Stable schools should not be a privilege of some, and just a dream for others. Having schools repeatedly shut and reopened is not an equal process; it only occurs in certain places, to certain people.

And comprehensive high schools for middle class New York, indistiguishible mini-school in the Bronx and Brooklyn, that's more separate (and not equal).

Ruben Brosbe said…
I understand your frustration with TFA's 2 year and done model, but correct me if I'm wrong, 1st year teachers are almost universally ineffective compared to teachers with 3+ years of experience. Putting the neediest children in the classrooms of inexperienced teachers is one of the fundamental causes of the achievement gap, which is why it's so important to reward effective teachers who work in the hardest to staff schools.
jonathan said…
I am not frustrated with TfA's model. I recognize it for the planned disruption that it is.

You asked to be corrected (though I am not sure why). You are wrong. Poor kids in poor neighborhoods start with fewer resources, are less likely to grow up surrounded by books, often speak a non-standard variety of English, etc, etc.

The word you choose (and I recognize that it is not your creation) "ineffective," reflects the culture that prepares kids for tests instead of teaching them. It is a word I choose not to use. The test prep industry cheats poor kids daily. Test prep may be "effectively" delivered by short term temps (eg, TfA), but it leaves our kids starved for education.

None of this would have been accepted in the suburban system where I grew up. Why should Bronx kids face it?

Your last sentence is a complete non-sequitor. Even were you correct about "ineffective teachers" and "achievement gaps" (and I do hope you rethink your test-prep infused language and the ideas behind it), the contention would not support the conclusion.
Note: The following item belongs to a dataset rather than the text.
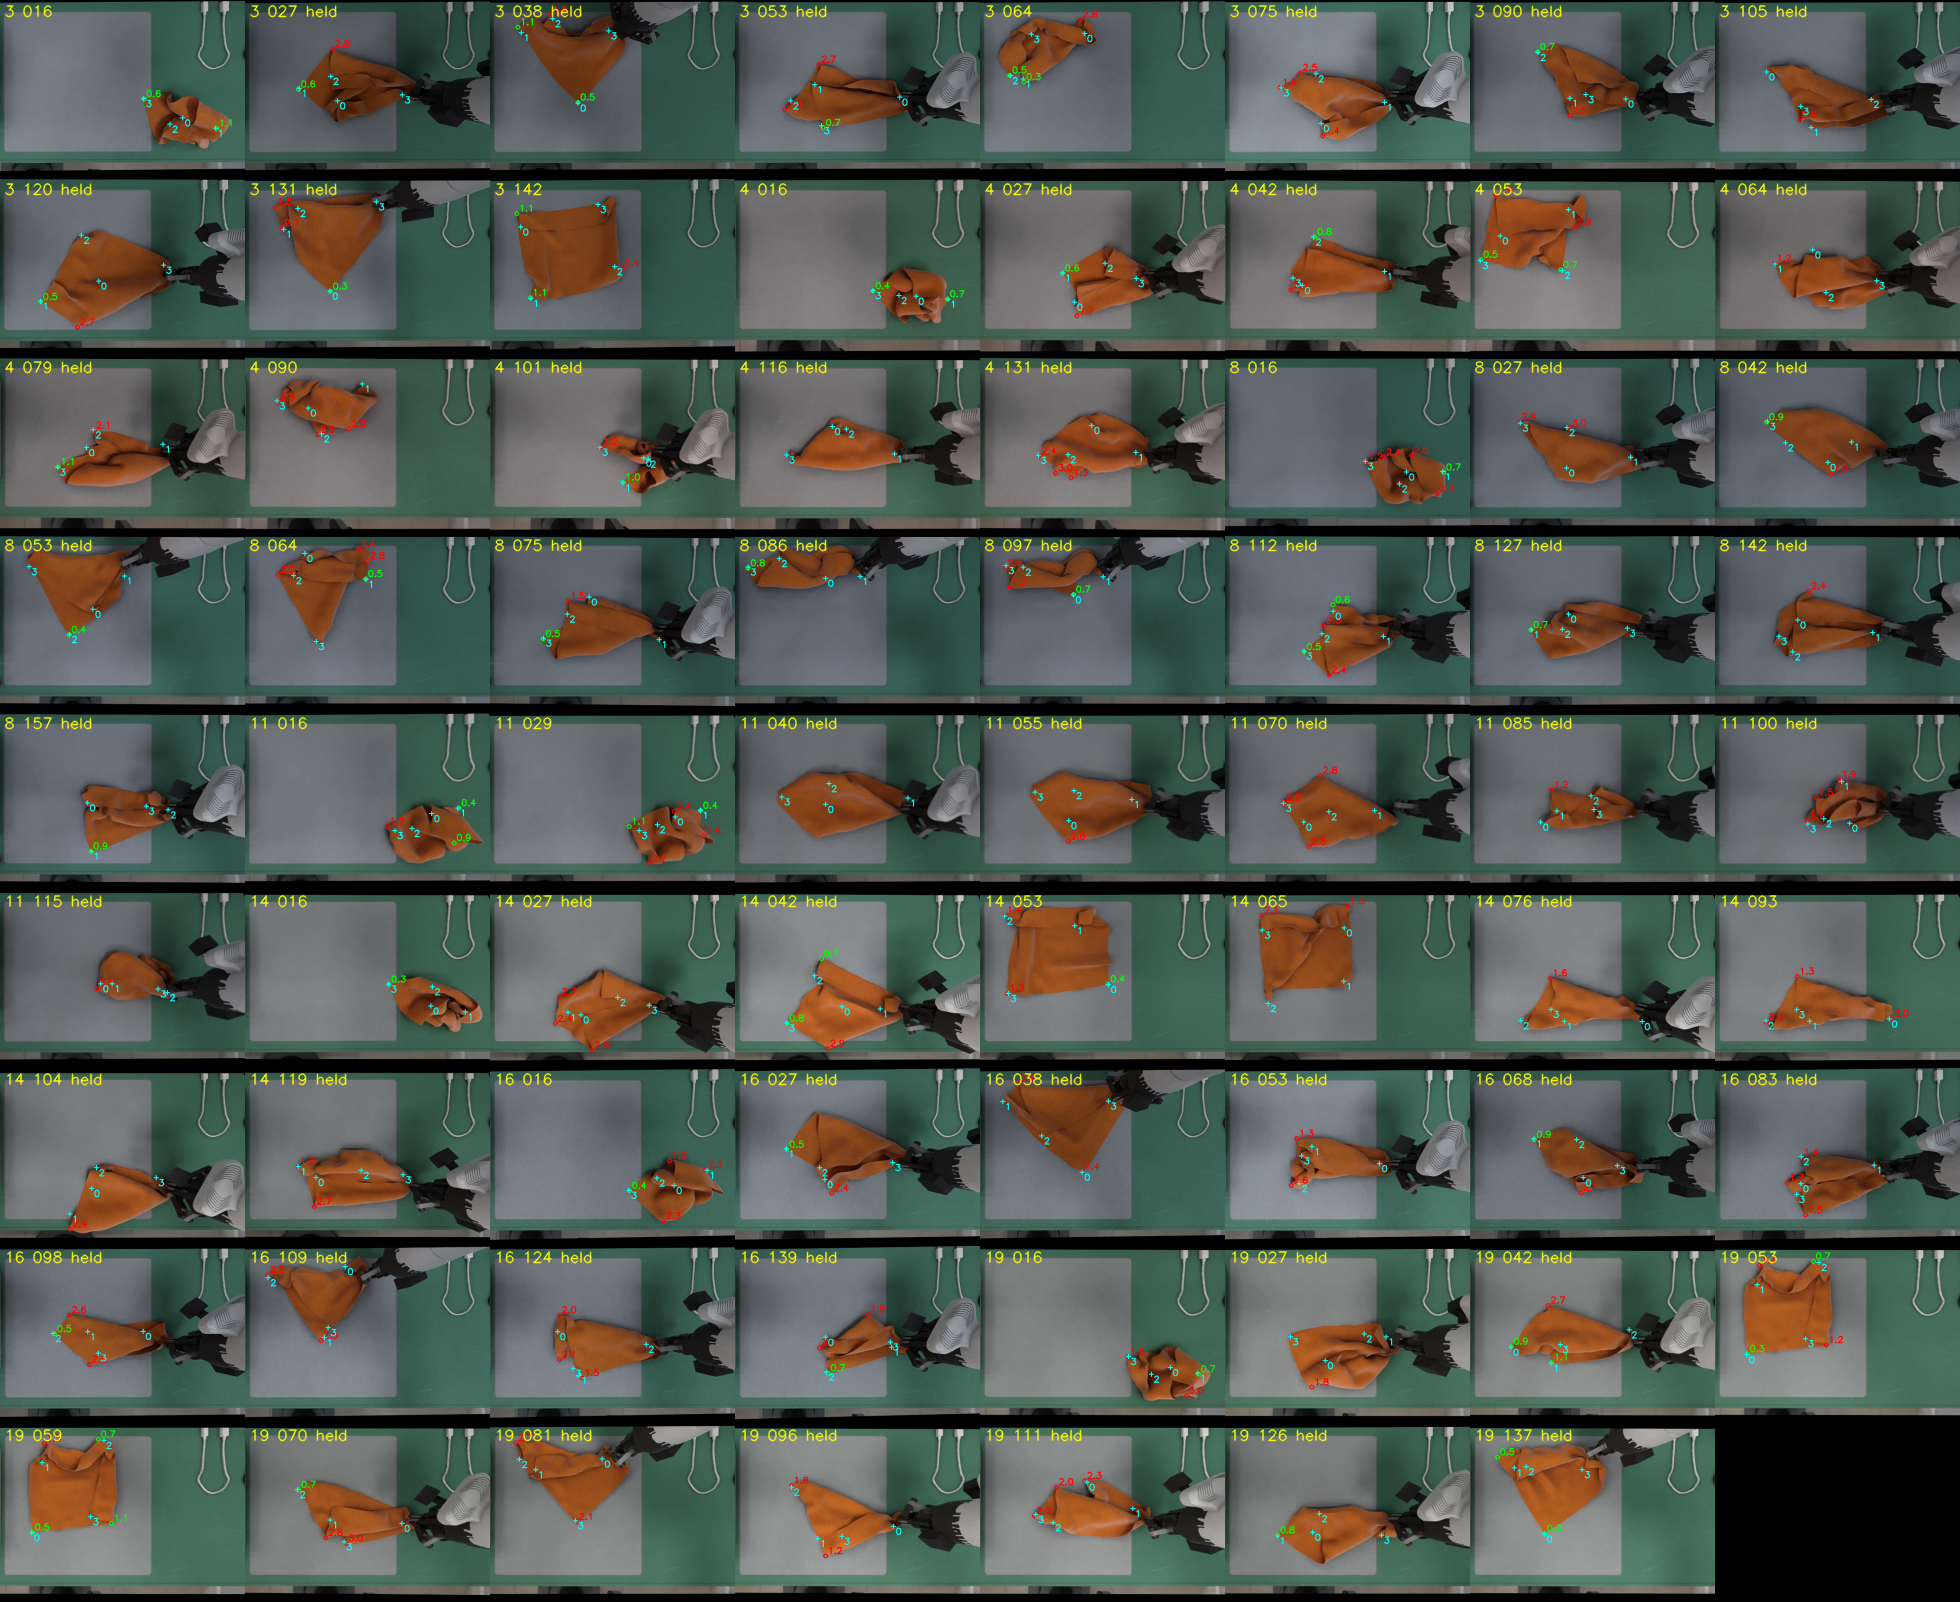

Were I not so annoyed with the stale catch-phrases, I might feel embarrassed for you.

Ruben Brosbe said…
I reject the characterization that TfA is a "planned disruption". When TfA was started there was a real shortage of teachers in the hardest to staff schools. For better or worse, TfA put teachers in classrooms that needed them.

As for your correction, I think you misread my comment. I'm well aware of the many disadvantages poor kids in poor neighborhoods have. But what I was referring to was the effectiveness (sorry, but I don't know what other word to use here) of 1st year teachers. It is my understanding that 1st year teachers, whether alternatively certified or coming from traditional pathways, are all markedly less capable (hope that's a suitable replacement for effective) than teachers with 3 or more years of experience. My point being that while the departure of any teacher after only 2 years is a major problem, it's unfair to say that a 1st year TFAer is any worse than a 1st year teacher from a traditional program.

Finally, a note on "effectiveness": I agree that semantics are important. But I disagree with your definition of effectiveness as the ability to administer test prep. As you know, I abhor test prep, but I still don't use that as a measure of my effectiveness. The only measure of effectiveness for me is are my kids moving. If the state tests are one measure of that, fine, but I also know that it's going to be the E-CLAS and running records I perform that allow me to judge my effectiveness.

I think it's really unfair to characterize TFAers as test prep temps. I don't know enough TFAers to generalize, but I can speak anecdotally from my experience with my Teaching Fellows cohort that although we weren't coming from a traditional certification program, we resoundly rejected any philosophy that embraced "teaching to the test." We know that this is not true learning, and this is not the way to help poor children genuinely catch up to their privileged peers. At the same time, in the two schools I've taught I have seen many teachers bow to the pressure to teach to the test, but none of them were from TFA.